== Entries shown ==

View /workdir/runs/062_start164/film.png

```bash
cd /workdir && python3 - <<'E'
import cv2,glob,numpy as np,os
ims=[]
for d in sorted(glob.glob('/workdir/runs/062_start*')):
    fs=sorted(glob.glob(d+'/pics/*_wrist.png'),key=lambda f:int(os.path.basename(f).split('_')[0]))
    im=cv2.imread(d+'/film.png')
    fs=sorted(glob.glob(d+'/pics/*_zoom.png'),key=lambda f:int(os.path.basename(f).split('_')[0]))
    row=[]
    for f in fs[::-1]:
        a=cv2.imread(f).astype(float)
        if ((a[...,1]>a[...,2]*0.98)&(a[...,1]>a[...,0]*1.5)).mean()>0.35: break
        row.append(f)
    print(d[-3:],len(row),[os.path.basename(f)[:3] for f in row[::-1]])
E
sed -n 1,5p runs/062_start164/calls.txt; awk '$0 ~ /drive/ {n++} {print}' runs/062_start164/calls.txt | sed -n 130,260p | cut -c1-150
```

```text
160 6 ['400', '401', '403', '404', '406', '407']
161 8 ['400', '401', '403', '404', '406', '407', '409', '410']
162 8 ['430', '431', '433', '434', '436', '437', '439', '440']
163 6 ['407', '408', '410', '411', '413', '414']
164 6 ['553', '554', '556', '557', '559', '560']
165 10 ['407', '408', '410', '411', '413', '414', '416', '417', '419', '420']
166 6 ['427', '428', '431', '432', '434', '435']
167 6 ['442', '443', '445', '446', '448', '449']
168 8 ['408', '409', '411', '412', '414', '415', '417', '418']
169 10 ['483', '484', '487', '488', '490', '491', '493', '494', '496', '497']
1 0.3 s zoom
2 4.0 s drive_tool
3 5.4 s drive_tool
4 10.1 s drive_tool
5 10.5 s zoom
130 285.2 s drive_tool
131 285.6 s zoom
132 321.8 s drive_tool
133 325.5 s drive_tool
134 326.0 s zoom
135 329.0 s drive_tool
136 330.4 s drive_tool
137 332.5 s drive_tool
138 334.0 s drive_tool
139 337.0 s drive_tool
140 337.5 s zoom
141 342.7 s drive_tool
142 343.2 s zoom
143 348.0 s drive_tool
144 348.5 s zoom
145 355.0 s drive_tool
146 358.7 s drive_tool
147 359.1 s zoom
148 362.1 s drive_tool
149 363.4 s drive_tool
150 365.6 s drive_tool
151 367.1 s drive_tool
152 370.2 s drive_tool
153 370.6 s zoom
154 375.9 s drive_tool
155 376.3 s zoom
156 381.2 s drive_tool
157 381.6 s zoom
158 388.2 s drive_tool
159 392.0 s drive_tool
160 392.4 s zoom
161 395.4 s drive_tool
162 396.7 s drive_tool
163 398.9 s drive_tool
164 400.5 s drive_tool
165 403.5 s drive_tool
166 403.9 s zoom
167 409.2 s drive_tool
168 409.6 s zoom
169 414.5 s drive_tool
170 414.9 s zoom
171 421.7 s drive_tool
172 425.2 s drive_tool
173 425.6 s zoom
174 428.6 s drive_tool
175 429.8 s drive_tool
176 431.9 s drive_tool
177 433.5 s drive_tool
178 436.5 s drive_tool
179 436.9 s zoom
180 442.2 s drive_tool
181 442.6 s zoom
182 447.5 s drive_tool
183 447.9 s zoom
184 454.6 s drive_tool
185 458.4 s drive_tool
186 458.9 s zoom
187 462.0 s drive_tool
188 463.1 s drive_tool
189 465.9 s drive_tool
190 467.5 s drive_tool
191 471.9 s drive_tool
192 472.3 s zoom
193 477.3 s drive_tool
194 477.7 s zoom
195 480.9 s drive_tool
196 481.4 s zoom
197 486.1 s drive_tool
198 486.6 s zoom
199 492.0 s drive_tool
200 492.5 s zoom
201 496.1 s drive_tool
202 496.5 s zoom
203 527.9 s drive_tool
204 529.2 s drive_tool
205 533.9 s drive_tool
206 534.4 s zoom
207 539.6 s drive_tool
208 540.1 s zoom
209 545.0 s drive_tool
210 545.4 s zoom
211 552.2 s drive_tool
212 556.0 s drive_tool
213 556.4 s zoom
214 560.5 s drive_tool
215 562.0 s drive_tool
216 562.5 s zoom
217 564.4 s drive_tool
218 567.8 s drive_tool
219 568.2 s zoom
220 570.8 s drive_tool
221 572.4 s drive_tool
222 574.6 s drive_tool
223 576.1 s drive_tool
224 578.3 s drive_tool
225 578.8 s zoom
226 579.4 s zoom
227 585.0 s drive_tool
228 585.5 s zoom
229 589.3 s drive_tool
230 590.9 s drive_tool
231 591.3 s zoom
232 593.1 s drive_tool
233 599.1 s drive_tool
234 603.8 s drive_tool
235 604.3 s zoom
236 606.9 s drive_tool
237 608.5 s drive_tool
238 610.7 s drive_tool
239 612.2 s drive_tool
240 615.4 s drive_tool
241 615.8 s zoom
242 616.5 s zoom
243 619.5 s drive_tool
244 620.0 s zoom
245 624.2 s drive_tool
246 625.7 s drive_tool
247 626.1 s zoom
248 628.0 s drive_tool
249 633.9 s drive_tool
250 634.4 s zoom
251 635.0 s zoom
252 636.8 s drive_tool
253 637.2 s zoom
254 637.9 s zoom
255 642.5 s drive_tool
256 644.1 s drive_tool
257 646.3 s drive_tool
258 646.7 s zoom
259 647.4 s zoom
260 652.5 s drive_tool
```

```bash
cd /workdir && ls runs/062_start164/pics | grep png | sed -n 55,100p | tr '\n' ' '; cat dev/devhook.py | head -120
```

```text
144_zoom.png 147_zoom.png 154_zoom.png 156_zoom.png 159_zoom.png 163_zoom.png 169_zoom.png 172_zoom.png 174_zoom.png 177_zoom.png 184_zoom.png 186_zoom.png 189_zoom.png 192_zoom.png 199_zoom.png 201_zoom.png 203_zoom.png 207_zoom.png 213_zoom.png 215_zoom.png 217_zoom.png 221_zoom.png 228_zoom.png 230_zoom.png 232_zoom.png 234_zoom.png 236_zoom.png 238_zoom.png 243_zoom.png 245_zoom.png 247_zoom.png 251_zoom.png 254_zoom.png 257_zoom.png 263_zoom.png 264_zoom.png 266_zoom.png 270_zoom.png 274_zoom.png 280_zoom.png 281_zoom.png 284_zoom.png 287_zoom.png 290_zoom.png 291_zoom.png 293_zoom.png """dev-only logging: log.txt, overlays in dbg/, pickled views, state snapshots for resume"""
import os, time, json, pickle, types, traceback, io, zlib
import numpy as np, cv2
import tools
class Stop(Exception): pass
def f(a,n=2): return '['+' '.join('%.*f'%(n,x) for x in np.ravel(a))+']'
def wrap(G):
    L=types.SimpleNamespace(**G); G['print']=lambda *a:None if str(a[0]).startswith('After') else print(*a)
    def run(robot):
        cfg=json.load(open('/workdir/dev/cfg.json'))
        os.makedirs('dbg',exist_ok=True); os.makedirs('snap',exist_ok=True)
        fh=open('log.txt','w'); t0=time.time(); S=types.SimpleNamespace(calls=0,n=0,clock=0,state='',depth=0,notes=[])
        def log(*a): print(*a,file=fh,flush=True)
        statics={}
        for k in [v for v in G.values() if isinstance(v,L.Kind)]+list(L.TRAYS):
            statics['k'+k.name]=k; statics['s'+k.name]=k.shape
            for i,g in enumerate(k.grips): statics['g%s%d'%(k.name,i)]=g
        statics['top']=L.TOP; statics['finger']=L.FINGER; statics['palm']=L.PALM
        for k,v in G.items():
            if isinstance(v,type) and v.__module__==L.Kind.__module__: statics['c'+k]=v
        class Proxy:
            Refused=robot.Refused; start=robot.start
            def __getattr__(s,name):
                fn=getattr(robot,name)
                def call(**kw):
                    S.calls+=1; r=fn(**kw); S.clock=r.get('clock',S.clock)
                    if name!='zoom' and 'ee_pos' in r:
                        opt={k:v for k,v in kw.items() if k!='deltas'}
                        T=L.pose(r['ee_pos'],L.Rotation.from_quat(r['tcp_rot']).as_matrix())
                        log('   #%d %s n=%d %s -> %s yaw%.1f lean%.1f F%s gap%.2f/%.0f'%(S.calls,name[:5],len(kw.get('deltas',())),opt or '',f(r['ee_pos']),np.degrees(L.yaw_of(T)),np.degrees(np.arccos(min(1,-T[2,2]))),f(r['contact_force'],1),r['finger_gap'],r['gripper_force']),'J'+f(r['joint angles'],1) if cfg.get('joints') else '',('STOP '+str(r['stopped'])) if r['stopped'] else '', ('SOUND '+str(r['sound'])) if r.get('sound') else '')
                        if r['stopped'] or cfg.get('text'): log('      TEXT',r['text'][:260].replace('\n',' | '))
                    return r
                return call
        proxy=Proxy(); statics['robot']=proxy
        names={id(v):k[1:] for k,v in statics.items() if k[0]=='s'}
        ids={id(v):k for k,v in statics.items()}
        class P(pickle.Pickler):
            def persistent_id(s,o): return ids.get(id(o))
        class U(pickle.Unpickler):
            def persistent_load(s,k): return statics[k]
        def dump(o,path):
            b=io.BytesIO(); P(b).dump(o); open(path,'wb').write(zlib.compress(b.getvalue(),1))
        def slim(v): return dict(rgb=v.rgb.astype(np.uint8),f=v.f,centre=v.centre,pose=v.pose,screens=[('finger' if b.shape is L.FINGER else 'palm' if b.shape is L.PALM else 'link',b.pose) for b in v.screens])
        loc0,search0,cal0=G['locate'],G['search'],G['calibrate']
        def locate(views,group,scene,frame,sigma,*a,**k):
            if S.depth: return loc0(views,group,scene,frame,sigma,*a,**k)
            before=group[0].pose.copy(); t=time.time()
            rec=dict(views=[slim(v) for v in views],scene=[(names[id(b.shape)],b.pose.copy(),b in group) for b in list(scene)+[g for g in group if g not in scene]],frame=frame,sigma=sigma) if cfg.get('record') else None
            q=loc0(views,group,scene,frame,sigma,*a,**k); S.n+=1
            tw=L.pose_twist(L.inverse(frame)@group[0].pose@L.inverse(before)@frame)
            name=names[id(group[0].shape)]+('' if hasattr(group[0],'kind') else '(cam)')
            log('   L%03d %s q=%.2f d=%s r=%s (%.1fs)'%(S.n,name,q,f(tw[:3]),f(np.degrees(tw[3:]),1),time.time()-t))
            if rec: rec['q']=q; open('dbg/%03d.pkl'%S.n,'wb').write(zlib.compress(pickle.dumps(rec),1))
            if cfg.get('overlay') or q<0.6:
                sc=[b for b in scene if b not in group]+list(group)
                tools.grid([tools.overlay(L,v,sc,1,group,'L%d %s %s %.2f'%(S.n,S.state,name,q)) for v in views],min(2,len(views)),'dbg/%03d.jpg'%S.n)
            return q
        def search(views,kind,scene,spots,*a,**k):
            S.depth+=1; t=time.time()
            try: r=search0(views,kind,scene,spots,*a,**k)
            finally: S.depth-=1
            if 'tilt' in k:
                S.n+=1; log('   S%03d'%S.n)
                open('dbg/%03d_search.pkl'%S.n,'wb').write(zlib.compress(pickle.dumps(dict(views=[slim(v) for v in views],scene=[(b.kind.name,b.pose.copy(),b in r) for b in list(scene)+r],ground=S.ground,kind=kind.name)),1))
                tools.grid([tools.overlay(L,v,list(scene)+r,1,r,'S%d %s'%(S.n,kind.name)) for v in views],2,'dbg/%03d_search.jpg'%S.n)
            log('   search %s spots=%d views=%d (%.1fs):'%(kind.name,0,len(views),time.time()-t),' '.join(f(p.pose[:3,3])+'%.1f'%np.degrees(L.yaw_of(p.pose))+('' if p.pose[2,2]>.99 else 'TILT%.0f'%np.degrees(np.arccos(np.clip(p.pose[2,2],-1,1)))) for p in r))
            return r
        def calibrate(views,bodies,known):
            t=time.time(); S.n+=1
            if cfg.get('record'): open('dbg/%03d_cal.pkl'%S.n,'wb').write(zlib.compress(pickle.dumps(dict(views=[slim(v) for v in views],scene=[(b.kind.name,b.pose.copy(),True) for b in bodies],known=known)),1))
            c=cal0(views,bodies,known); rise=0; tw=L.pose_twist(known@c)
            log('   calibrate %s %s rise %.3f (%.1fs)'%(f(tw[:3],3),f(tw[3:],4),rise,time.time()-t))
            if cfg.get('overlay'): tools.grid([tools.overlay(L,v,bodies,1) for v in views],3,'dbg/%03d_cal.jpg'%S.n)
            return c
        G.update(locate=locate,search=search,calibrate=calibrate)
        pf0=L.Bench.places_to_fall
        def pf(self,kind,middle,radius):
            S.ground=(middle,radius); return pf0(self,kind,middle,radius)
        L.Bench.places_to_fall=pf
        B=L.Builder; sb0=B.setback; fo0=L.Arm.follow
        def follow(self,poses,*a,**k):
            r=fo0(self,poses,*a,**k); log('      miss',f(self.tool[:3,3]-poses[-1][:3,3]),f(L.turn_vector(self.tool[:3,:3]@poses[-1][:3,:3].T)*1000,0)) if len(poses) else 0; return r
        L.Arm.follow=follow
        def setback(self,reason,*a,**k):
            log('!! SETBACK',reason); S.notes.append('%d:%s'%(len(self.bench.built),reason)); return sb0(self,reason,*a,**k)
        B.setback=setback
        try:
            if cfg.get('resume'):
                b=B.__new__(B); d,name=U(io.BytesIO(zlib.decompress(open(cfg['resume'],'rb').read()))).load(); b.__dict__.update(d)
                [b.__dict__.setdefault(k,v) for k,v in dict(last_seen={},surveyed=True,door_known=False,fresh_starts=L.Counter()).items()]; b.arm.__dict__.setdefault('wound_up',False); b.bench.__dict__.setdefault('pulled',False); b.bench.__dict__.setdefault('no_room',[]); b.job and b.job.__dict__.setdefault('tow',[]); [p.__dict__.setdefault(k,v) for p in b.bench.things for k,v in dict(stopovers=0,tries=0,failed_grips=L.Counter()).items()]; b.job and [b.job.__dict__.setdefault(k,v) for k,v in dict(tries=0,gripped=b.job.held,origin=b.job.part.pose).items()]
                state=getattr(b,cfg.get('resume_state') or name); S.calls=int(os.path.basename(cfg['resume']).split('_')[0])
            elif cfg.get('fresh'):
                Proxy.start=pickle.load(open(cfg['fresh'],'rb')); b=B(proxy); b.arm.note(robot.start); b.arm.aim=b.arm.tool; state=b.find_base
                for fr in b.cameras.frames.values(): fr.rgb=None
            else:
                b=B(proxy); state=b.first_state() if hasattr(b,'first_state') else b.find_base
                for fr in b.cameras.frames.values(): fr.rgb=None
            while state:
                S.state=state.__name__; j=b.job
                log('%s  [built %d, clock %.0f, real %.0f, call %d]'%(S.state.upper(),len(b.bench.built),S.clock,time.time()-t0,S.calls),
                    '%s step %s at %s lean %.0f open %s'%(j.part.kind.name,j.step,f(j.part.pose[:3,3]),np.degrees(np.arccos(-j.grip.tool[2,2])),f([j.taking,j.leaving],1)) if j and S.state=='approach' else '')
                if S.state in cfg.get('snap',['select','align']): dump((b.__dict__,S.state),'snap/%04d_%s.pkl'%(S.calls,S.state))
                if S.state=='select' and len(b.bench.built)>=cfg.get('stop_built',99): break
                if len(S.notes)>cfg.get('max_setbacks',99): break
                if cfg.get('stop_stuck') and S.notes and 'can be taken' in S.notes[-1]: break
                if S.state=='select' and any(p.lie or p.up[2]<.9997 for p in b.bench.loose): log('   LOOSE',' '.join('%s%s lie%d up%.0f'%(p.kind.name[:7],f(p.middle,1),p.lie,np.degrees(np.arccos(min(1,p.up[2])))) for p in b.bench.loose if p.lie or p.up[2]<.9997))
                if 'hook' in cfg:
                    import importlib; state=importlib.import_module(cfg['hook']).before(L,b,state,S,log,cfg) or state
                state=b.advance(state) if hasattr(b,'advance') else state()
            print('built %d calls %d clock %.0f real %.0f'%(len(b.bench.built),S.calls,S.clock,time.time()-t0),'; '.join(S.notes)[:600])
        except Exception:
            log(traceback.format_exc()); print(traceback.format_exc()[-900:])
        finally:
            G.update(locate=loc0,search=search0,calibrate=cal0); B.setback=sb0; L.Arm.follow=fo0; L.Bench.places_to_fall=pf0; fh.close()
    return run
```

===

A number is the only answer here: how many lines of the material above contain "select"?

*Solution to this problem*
3